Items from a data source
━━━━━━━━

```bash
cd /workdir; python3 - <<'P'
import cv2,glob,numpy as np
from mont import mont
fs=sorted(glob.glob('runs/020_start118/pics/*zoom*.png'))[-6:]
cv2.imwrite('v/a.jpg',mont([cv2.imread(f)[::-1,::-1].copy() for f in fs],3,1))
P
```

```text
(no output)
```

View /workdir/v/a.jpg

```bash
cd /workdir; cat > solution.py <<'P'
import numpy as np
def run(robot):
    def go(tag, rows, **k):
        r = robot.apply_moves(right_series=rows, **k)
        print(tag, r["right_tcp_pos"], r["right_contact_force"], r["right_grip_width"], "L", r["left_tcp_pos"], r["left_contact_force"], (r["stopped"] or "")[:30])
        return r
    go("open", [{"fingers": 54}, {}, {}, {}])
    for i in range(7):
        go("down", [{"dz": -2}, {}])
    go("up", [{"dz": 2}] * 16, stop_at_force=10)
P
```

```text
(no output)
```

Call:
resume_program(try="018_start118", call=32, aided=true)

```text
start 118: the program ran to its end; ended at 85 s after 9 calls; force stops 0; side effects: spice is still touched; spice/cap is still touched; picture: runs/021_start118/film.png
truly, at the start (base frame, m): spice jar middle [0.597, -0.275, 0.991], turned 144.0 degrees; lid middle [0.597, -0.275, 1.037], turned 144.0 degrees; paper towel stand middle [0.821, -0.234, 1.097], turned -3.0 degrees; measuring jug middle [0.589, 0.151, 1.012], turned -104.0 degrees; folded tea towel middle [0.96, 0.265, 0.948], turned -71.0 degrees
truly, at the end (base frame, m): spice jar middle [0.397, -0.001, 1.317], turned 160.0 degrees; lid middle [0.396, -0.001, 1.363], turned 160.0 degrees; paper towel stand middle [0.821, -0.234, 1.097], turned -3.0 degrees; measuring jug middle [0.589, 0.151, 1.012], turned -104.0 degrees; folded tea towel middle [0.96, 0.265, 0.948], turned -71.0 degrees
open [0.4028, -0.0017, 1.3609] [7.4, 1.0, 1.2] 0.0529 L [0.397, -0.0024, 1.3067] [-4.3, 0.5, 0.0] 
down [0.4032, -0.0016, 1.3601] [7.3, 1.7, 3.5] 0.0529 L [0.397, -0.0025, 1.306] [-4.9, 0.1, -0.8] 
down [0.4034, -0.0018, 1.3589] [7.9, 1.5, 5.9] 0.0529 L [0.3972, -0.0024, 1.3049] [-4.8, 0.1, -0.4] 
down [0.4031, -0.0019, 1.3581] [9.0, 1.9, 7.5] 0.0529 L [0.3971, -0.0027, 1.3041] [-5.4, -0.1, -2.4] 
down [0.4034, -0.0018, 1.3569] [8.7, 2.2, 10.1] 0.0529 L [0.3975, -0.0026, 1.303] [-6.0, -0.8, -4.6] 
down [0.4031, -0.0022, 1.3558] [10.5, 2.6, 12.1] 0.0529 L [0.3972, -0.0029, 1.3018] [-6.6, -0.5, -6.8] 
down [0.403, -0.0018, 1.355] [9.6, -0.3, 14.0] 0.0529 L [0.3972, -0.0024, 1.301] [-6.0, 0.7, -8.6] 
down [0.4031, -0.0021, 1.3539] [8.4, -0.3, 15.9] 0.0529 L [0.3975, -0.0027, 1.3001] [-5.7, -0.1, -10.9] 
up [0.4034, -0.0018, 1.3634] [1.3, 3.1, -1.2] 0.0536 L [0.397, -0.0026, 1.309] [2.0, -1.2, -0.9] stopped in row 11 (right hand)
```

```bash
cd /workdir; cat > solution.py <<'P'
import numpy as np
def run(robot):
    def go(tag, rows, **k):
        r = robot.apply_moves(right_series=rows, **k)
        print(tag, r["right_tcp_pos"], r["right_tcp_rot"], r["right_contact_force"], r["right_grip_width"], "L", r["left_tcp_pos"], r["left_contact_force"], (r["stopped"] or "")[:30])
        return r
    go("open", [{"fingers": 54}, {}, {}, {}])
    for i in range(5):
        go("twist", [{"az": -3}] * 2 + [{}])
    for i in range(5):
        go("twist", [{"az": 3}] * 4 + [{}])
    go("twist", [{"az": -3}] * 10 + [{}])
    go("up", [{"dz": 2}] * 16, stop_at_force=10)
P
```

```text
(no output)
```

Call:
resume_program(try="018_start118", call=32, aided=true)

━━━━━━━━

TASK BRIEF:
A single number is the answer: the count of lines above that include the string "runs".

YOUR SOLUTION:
2